Глинский не обратил внимания на выпад напарника и продолжал облекать в слова то, что не давало покоя самому Зубову – и раздражало, словно заноза, загнанная под ноготь.

– И вот еще: тебя не удивило то, что в спальне вещи раскиданы? Сумка стояла раскрытая.

– Да, я спросил Ланского, не собиралась ли она уезжать куда-нибудь, – пробурчал Зубов. – Он ответил, что через три дня Королева собиралась лететь на концерт в Буэнос-Айрес.

– Ну это понятно, только зачем вещи собирать за три дня? – Глинский потряс головой.

– Ну-у… – протянул Зубов, сделав неопределенный жест.

– Она собиралась уезжать! – воскликнул Виктор. – Только не через три дня. И испанец не просто так сидел у нее под дверью! Вот тебе и преступная связь!

– Королева любовница Кортеса? – подхватил Зубов. – Но этого не может быть!

Глинский с разочарованием взглянул на майора. Тот схватился руками за голову – так, словно она сейчас лопнет от боли. – Этого не может быть, – повторил он.

– Еще как может! Она собиралась уйти к нему, – убежденно продолжал Глинский, – об этом говорят раскиданные вещи. Таксисту приказали подождать, помнишь? Кортес утверждает, что он приехал по приглашению Анны в гости. Ложь чистой воды! Иначе зачем заставлять ждать такси? Он собирался увезти ее оттуда. И потом, в тетради Королевой есть несколько стихотворений, которые могли быть посвящены только Мигелю Кортесу. Прочитать?

– Читай, – кивнул Зубов. Про тетрадь он забыл, поручив заняться этим Виктору. Тот, видимо, времени зря не терял.

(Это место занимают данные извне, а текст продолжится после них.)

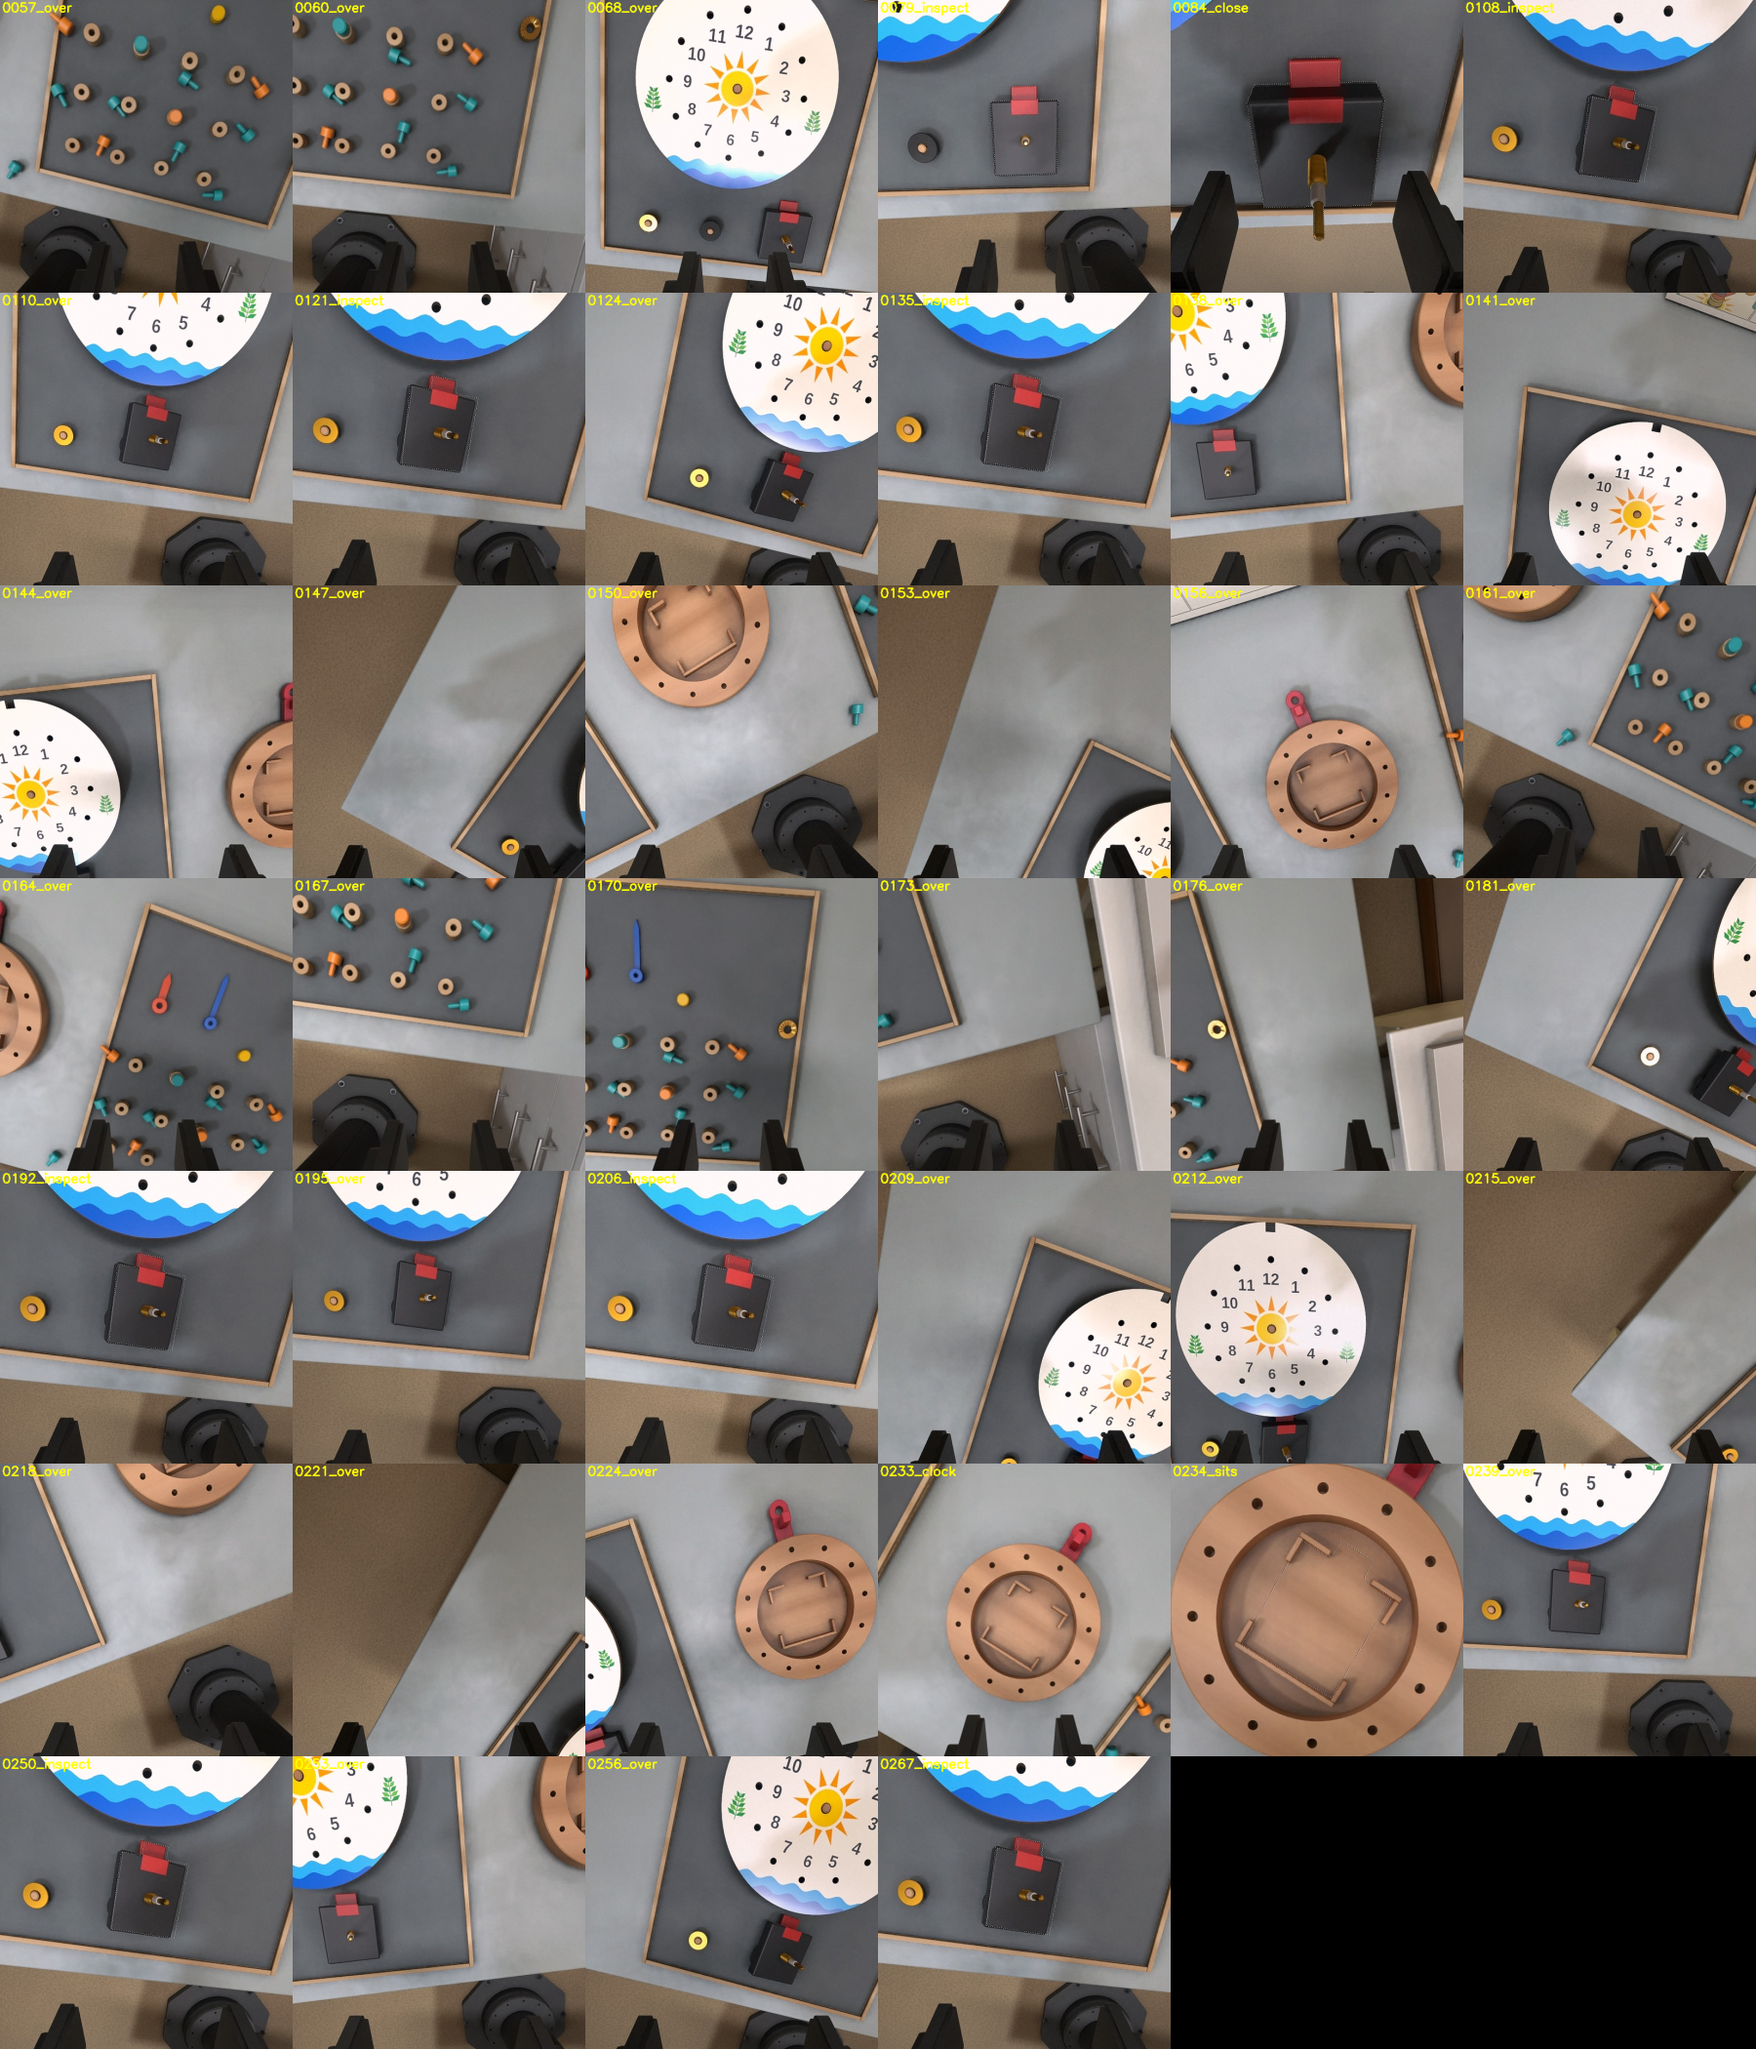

– Вот, хотя бы это, послушай!


«Но память обо мне – она жива!

Жива в твоих глазах темнее ночи —

Жива в подтексте беспокойных строчек,

И не нужны, казалось бы, слова…

Слова – как дым – изящны и летучи,

И прочь несутся пухом тополей.

А память обо мне – жива и мучит,

И будет мучить до последних дней».

– Ни слова о том, что он ее любовник, – поморщился Зубов. – Ни слова. Подумаешь – темные глаза! Не доказательство.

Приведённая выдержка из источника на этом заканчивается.